McDonald | https://www.jud.ct.gov/

HARTFORD, Conn. (Legal Newsline) - Connecticut’s whistleblower law protects public employees who report mismanagement and incompetence – even their own – but workers must prove they were retaliated against and not merely disciplined for poor performance, the Connecticut Supreme Court ruled.

Upholding the demotion of a Department Public Health epidemiologist who repeatedly failed to vet applicants for public health positions, the Supreme Court said she failed to provide any evidence she was singled out for mistreatment after reporting one of her mistakes.

Juanita Estrada had been reported for performance issues since 2014, including lacking knowledge of relevant regulations and mishandling a case involving the removal of a local health officer. Estrada’s duties included reviewing applicants for the job of municipal health director. State law required health directors to be licensed physicians or hold a masters in public health.

In May 2015, Estrada approved Ruonon Wang as Hartford’s acting director of health without checking his credentials. A month later, a city employee revealed Wang lacked a master’s in public health. Estrada notified her supervisor, Ellen Blaschinski, and Wang was removed. Estrada was already working under a performance improvement plan for failing to log complaints and failed to log the Wang complaint, although Blaschinski didn’t discipline her for this.

A week later, Estrada again failed to check a municipal health director’s credentials. This time, Blaschinski issued a reprimand, followed by an unsatisfactory annual rating.

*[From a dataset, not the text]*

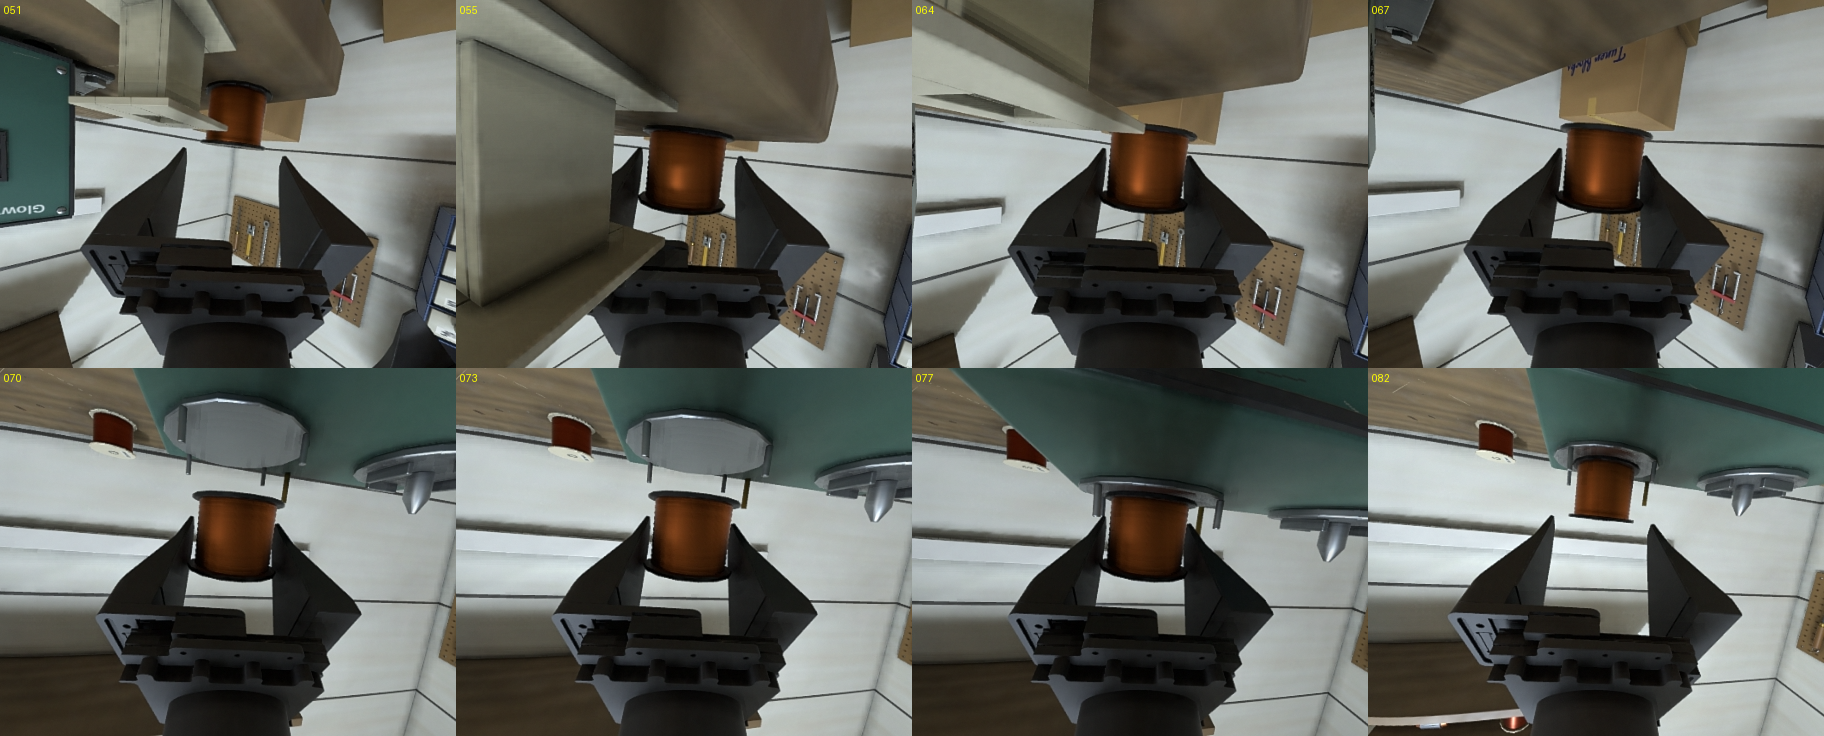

Estrada received another unsatisfactory rating in 2016 for resisting her performance improvement plan and mishandling a complaint about yet another town health director. Finally, Estrada was demoted one grade to epidemiologist 3.

Estrada filed a grievance under her union bargaining agreement, without making a whistleblower complaint, and her grievance was denied. Then she amended her complaint to add a whistleblower claim under Connecticut Section 4-61, saying her supervisor had retaliated against her for reporting Wang. 

A referee concluded the department had retaliated against Estrada for making a protected whistleblower complaint. The department appealed to trial and appeals court, both of which ruled against Estrada.

The Connecticut Supreme Court affirmed the appellate court’s decision in a June 11 opinion by Justice Andrew J. McDonald.

State law allowed Estrada to file a whistleblower complaint over the failure to catch Wang’s lack of credentials even if she was the one to blame, the Supreme Court ruled. The law protects state employees for reporting “any matter” involving mismanagement or the violation of state laws, the court said.

“Whether Estrada was reporting her own error in failing to ensure Wang’s credentials were accurate or revealing that the department had no policy to guide the review of credentials …Estrada’s disclosure concerned the misconduct of a state department,” the court said. “It is unlikely the legislature would have wanted employees disciplined for bringing their own actions to light, as that would discourage disclosure and undermine the statutory goals.”

That said, federal courts have interpreted similar whistleblower laws to mean employees can’t use them “to shield themselves from the consequences of their own misconduct or failures,” the court observed. 

Estrada failed to produce any evidence her demotion was related to her whistleblower complaint other than the two were close to each other in time, the court concluded. In fact, Estrada’s supervisor took no action against her when Wang’s lack of credentials first came up. And the referee ignored three identical cases where identical union grievances over employment actions were held to be for just cause.